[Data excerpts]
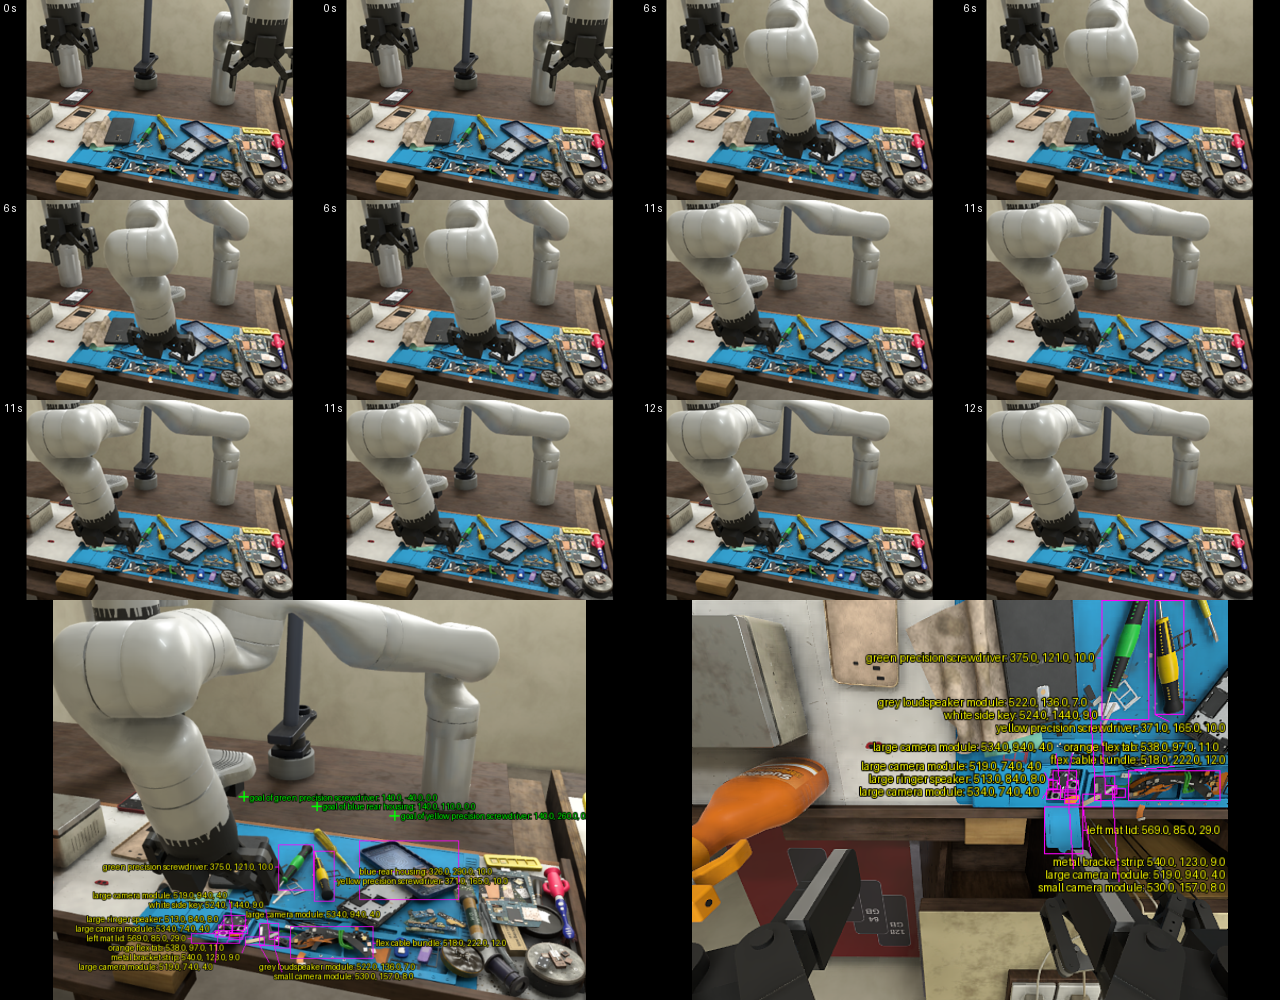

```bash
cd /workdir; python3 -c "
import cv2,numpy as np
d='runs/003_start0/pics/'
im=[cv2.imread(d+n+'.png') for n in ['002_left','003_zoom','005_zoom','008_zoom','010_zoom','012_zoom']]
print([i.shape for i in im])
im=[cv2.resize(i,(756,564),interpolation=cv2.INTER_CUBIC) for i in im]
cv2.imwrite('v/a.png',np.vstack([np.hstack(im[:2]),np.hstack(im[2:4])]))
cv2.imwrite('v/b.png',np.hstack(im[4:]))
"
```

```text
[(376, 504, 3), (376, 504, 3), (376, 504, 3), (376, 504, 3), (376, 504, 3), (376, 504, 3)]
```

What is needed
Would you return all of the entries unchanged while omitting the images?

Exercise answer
```bash
cd /workdir; python3 -c "
import cv2,numpy as np
d='runs/003_start0/pics/'
im=[cv2.imread(d+n+'.png') for n in ['002_left','003_zoom','005_zoom','008_zoom','010_zoom','012_zoom']]
print([i.shape for i in im])
im=[cv2.resize(i,(756,564),interpolation=cv2.INTER_CUBIC) for i in im]
cv2.imwrite('v/a.png',np.vstack([np.hstack(im[:2]),np.hstack(im[2:4])]))
cv2.imwrite('v/b.png',np.hstack(im[4:]))
"
```

```text
[(376, 504, 3), (376, 504, 3), (376, 504, 3), (376, 504, 3), (376, 504, 3), (376, 504, 3)]
```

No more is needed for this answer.